Ron Wooten

No. 61
- Position: Guard

Personal information
- Born: June 28, 1959 (age 67) Bourne, Massachusetts, U.S.
- Listed height: 6 ft 4 in (1.93 m)
- Listed weight: 274 lb (124 kg)

Career information
- High school: Kinston (Kinston, North Carolina)
- College: North Carolina
- NFL draft: 1981 (6th round, 157th overall pick)

Career history
- New England Patriots (1981–1989);

Awards and highlights
- New England Patriots All-1980s Team; Second-team All-American (1980); First-team All-ACC (1980);

Career NFL statistics
- Games: 98
- Games Started: 96
- Fumble recoveries: 1
- Stats at Pro Football Reference

= Ron Wooten =

American football player (born 1959)

Ronald John Wooten (born June 29, 1959) is an American former professional football player who was an offensive guard for seven seasons with the New England Patriots in the National Football League (NFL). He played college football for the North Carolina Tar Heels.

After his football career, Wooten became president of NovaQuest and the executive vice president of corporate development at Quintiles Transnational.

==Career==

Wooten received his bachelor's degree in chemistry from the University of North Carolina at Chapel Hill and his master's of business administration from Boston University. He played as an offensive guard from 1981 to 1990 with the New England Patriots of the National Football League (NFL).

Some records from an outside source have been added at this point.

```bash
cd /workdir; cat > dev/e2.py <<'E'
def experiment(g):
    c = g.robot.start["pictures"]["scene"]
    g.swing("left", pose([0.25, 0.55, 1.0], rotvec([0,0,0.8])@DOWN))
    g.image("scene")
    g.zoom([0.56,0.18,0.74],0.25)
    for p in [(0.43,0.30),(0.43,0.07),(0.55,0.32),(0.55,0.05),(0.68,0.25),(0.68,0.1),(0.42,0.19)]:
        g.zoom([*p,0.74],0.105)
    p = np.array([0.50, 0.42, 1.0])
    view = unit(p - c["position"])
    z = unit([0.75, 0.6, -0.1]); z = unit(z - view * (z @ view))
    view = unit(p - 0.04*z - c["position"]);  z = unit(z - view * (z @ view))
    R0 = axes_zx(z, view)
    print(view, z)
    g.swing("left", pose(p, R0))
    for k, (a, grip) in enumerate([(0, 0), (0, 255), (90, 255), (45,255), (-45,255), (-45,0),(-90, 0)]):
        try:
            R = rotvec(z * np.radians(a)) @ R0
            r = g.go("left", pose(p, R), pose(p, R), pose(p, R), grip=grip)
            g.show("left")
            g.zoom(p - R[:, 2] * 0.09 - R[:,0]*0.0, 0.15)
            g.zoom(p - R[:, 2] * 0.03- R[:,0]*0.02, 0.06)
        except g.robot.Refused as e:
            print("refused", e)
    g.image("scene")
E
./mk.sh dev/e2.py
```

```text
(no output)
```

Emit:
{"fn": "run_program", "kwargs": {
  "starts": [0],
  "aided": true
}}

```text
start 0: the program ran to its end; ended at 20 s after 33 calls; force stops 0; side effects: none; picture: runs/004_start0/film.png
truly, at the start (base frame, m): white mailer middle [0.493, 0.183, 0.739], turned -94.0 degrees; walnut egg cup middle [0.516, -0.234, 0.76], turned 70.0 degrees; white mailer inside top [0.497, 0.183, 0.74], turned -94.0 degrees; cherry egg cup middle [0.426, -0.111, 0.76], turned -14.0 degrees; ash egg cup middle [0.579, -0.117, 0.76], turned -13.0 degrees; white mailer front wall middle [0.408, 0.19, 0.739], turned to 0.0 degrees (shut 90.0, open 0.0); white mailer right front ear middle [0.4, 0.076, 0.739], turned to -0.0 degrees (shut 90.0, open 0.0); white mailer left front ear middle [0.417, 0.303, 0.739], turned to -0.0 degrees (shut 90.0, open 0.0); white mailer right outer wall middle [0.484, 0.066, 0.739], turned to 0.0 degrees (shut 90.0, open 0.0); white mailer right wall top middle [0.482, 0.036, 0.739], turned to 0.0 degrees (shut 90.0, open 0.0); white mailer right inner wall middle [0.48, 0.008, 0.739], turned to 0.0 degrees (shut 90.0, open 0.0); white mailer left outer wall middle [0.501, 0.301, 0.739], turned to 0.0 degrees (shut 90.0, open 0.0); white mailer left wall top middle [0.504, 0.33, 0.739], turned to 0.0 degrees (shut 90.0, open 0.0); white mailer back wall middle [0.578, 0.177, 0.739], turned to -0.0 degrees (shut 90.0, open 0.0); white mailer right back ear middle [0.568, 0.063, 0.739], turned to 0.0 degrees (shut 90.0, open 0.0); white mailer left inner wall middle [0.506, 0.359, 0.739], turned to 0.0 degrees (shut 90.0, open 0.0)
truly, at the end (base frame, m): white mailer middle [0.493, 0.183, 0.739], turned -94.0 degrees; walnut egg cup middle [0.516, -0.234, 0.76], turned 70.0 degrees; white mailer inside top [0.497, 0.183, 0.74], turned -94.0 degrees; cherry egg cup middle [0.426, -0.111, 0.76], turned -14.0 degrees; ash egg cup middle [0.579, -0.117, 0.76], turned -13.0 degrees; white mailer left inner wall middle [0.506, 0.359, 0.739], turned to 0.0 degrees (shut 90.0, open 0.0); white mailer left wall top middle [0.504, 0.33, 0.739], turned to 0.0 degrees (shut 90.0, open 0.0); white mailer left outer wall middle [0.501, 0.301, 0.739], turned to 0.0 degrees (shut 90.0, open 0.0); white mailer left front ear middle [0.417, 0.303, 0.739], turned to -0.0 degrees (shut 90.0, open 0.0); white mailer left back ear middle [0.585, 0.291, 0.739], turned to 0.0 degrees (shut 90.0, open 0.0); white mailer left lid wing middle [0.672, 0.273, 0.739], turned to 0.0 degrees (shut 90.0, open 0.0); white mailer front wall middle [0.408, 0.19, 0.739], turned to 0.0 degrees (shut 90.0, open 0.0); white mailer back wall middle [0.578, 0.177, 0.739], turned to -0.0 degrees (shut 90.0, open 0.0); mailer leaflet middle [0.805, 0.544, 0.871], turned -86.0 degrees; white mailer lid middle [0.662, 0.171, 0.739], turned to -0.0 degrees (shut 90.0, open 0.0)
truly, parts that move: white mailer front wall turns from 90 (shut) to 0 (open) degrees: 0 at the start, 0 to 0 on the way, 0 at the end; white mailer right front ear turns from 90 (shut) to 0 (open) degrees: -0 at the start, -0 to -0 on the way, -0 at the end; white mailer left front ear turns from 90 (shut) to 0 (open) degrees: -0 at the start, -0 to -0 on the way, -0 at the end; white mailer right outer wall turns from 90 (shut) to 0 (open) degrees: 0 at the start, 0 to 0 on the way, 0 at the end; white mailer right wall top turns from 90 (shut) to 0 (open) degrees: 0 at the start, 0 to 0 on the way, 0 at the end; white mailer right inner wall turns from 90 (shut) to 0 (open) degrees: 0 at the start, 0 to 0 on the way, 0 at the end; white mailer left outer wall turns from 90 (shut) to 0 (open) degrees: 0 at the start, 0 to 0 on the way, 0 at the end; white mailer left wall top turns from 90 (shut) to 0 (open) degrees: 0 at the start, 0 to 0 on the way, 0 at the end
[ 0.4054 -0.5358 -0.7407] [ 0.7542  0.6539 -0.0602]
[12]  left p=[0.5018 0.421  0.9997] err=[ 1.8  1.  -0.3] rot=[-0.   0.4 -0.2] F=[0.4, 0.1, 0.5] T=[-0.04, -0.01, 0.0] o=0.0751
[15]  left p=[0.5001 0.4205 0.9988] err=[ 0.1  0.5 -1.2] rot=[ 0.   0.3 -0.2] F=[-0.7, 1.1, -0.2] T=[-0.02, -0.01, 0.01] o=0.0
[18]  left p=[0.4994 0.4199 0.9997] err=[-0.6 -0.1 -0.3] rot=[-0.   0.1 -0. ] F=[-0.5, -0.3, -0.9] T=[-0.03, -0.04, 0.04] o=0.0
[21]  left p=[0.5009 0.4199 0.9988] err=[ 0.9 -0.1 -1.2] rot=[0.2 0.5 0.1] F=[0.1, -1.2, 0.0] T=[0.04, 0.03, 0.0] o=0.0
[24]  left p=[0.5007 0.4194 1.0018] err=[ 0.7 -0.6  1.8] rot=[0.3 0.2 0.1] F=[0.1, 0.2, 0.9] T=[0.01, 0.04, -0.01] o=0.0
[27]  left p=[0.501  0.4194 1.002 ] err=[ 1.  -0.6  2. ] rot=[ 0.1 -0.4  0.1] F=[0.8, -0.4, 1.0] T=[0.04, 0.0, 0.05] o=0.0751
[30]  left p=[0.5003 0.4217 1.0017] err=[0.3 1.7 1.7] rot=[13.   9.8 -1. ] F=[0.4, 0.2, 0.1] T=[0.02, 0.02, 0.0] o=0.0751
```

From 1994 to 2003, Wooten worked with First Union Securities Corporation (now Wachovia Securities, Inc.) in Charlotte, North Carolina, most recently as Managing Director of Investment Banking, advising corporate clients on mergers and acquisition, as well as corporate finance strategies. Earlier in his career at First Union, Wooten helped formulate the product offerings and delivery channels for the company's capital markets business.

Wooten now serves as president of NovaQuest and executive vice president of corporate development at Quintiles Transnational Corporation, a position he has held since 2003. Wooten joined the firm in July 2000 as senior vice president of finance, to manage the formation of NovaQuest's predecessor, the PharmaBio Development Group, and to assist with merger and acquisition and corporate finance strategies.

==Personal life==

Wooten is married to Ann Wooten, also a graduate of University of North Carolina at Chapel Hill. They have two children, who also graduated from University of North Carolina at Chapel Hill.

Wooten and his former college roommate Donnell Thompson open and operate several franchise businesses together, including Checkers and Rally's and Denny's restaurants.